= On Approval (play) =

1926 play by Frederick Lonsdale

Mrs Wislack pulls the Duke's nose: 1927 West End production

On Approval is a 1926 play by Frederick Lonsdale. It premiered at the Gaiety Theatre, New York, on 18 October 1926 where it ran for 96 performances. It opened in the West End of London at the Fortune Theatre on 19 April 1927 and ran until 2 June 1928.

==Original casts==

| Role | New York, 1926 | London, 1927 |
|---|---|---|
| Richard Halton | Wallace Eddinger | Edmond Breon |
| Mrs Wislack | Violet Kemble-Cooper | Ellis Jeffreys |
| Helen Hayle | Kathlene MacDonell | Valerie Taylor |
| The Duke of Bristol | Hugh Wakefield | Ronald Squire |

==Plot summary==

Richard Halton and Mrs Wislack, 1927 West End production

The exacting and difficult Maria Wislack is a widow who decides to take Richard away to her Scottish island for a month's trial "on approval" to see if they are compatible for possible marriage.

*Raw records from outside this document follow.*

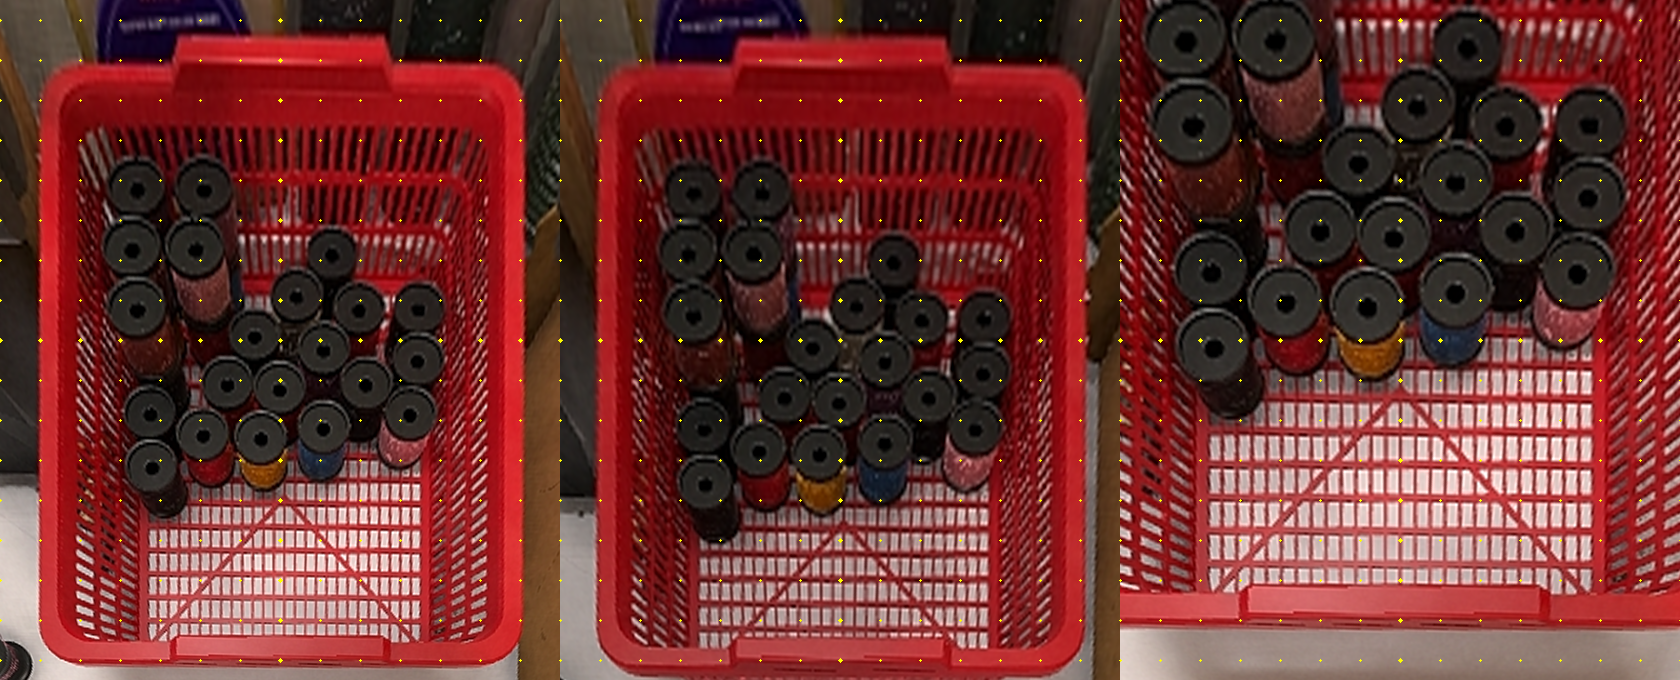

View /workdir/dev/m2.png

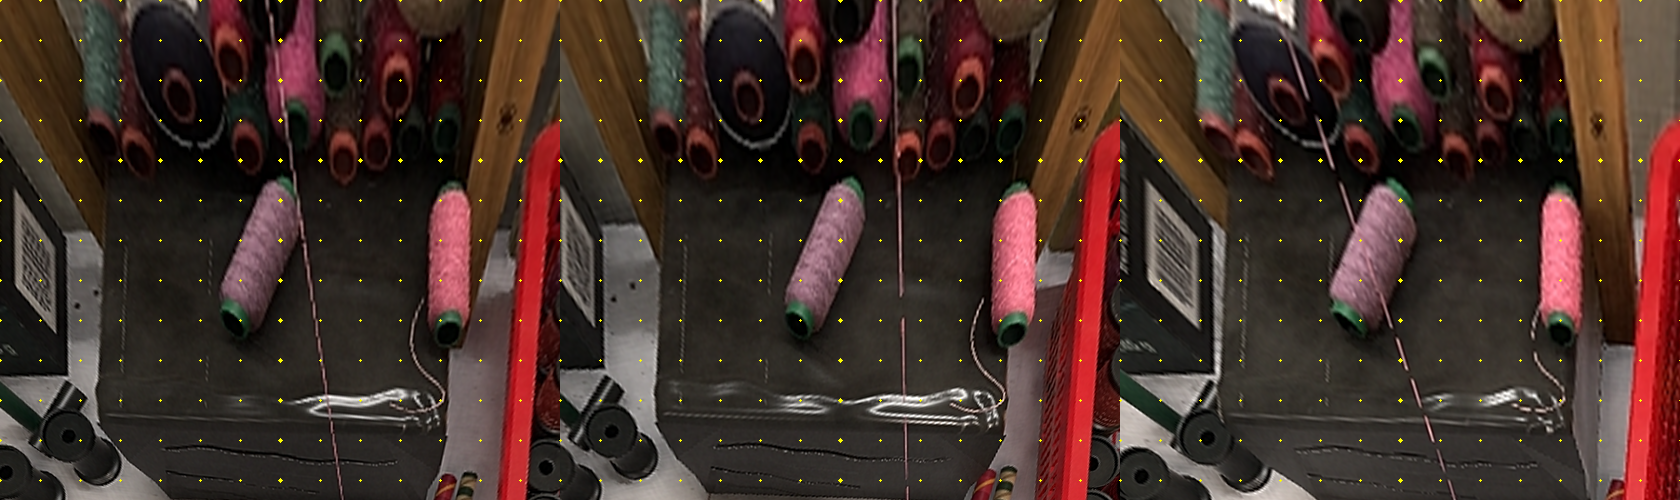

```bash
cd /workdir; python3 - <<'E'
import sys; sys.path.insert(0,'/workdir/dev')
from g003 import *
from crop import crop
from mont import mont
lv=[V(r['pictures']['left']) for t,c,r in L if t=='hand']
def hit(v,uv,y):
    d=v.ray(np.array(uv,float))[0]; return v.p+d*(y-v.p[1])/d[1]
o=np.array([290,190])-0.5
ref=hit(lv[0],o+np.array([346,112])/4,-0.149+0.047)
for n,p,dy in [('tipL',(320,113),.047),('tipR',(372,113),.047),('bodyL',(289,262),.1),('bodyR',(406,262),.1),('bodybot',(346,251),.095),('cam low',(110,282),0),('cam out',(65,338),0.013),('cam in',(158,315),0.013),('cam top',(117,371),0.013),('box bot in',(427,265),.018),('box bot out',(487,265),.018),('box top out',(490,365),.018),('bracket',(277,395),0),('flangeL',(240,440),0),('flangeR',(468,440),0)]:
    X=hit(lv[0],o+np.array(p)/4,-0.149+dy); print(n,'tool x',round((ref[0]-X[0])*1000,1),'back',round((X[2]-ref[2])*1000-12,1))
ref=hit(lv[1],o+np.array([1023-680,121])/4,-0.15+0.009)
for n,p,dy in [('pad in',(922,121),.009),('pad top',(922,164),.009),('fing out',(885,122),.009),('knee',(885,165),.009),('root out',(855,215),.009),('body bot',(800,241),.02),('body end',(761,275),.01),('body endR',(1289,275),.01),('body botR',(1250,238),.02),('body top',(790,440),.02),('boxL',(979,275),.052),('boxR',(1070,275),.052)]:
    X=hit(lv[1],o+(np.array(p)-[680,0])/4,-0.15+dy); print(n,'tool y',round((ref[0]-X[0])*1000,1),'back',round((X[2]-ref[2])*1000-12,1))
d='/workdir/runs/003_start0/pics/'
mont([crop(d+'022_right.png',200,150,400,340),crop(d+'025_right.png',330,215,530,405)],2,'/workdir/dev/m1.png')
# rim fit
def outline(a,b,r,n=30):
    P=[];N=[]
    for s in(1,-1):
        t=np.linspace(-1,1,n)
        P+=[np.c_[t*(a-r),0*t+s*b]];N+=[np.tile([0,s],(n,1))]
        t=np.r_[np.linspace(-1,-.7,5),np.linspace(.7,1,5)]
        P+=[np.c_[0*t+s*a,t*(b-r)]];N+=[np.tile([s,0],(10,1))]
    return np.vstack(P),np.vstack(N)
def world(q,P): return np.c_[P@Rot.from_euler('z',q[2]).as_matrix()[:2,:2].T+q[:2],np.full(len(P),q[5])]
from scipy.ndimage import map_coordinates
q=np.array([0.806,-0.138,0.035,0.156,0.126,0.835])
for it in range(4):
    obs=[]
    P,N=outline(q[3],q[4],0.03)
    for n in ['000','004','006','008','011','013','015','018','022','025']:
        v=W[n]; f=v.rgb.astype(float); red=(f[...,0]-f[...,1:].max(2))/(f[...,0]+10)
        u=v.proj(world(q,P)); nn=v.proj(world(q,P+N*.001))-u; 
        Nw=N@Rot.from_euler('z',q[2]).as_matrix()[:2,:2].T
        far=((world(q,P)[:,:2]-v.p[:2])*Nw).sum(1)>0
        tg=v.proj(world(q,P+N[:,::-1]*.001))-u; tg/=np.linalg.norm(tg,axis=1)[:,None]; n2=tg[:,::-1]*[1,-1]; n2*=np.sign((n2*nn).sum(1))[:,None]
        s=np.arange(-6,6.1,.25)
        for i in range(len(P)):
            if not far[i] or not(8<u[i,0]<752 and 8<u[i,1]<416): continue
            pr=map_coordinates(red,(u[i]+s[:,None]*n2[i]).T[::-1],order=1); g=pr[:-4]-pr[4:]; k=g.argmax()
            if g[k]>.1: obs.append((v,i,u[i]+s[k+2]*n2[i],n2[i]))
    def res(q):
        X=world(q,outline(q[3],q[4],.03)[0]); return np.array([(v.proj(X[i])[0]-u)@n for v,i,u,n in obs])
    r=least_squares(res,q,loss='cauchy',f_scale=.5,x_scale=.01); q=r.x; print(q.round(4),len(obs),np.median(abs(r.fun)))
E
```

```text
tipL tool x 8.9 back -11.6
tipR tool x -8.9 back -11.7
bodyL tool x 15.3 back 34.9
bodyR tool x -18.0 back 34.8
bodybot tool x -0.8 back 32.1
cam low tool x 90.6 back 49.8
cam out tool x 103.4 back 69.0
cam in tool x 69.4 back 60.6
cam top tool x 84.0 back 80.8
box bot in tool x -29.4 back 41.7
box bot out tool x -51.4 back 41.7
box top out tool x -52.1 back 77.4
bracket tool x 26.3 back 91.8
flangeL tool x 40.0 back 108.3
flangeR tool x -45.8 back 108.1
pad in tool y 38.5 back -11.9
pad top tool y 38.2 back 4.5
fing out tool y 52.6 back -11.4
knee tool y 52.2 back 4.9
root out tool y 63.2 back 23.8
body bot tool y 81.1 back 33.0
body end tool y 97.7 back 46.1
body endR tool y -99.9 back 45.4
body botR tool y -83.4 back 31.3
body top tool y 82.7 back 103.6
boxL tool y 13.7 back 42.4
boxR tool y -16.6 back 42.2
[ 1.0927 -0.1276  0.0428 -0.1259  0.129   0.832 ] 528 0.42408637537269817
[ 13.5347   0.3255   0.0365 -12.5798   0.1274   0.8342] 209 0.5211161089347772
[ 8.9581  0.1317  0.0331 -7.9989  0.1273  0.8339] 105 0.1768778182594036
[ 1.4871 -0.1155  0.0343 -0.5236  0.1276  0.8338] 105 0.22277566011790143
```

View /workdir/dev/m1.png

The egotistical and difficult Duke of Bristol (who is Richard's friend) contrives to be there as well. While there they meet Helen, who is in love with the Duke, and circumstances make all four of them stay on the island for the month. Because of the bad behaviour of Mrs Wislack and the Duke, Helen and Richard decide not to marry either of them and they leave them stranded on the island. The Duke and Mrs Wislack pretend to be romantically involved to make the other two jealous, but end up marrying each other instead.

==Adaptations==
On Approval has had the following adaptations:

- On Approval, a 1930 British comedy film directed by and starring Tom Walls, also featuring Yvonne Arnaud, Winifred Shotter and Robertson Hare.
- On Approval, a 1944 British comedy film starred Clive Brook, Beatrice Lillie, Googie Withers and Roland Culver. Brook not only starred, but also directed, produced and wrote the adaptation.
- On Approval, a 1964 Australian TV film.
- A BBC television adaptation in 1947 featured Jan Pilbeam (Helen), Avice Landone (Mrs Wislack), Alec Finter (Richard) and Howieson Culff (Duke).
- "On Approval", a 1980 episode of the BBC anthology series Play of the Month. This version features Penelope Keith, Jeremy Brett, Lindsay Duncan, and Benjamin Whitrow.